Rumours spread in Tianjin that the nuns were kidnapping and abusing children at the orphanage. In 1870, the Tianjin massacre occurred, wherein mobs of Chinese attacked several churches in Tianjin, including the mission site for the Daughters of Charity, which was destroyed. Ten nuns died in the attack.

The buildings were rebuilt following the destruction. However, the mission was destroyed again in 1900 during the Boxer Rebellion by the Boxers. It was rebuilt again at the same site in 1904. It was still used as an orphanage and a church by the nuns.

At the time of the communist takeover of China in 1949, the orphanage had 471 orphans being taken care of by the nuns. In 1950, the new communist government expelled all foreign missionaries from China including the missionary nuns. The orphanage subsequently closed as a result. The site was taken over by the government and its buildings were repurposed for a government-run children's home and a handkerchief factory.

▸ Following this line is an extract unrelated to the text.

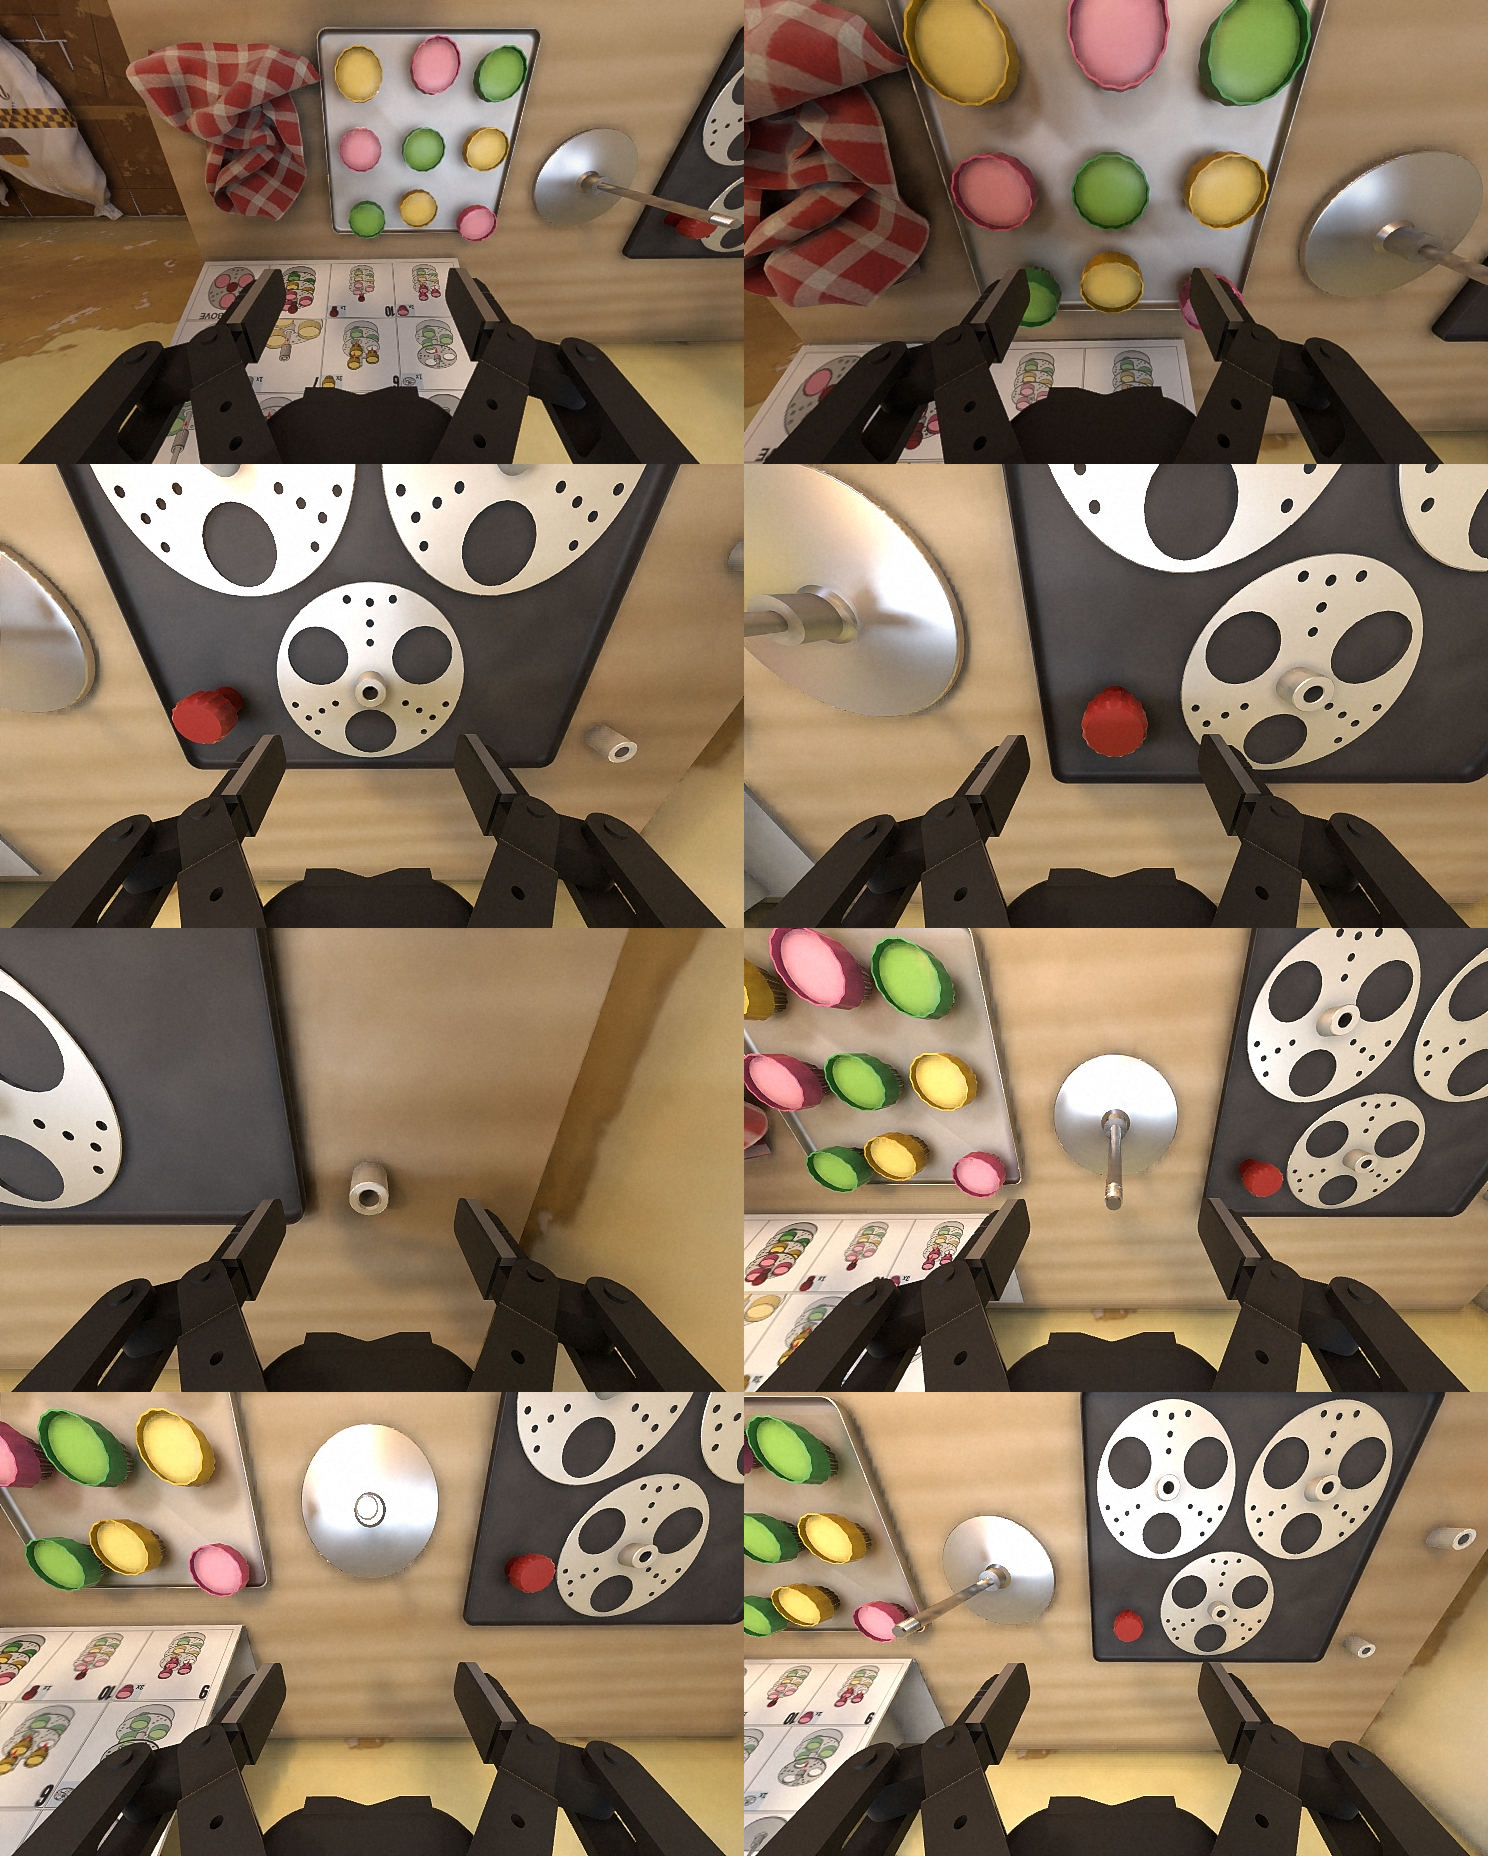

In 2009, several Daughters of Charity nuns in Tianjin went on a hunger strike in protest of plans to demolish the site entirely to facilitate new construction development. The hunger strike ended with several nuns being hospitalized. The diocese made a deal with the municipal government, and the site was demolished in 2010, but a new church was opened near the site and opened for worship in 2011. The subway company allegedly failed to pay a promised compensation to the nuns for the demolition and they staged a protest when they claimed that the religious affairs bureau failed to help them.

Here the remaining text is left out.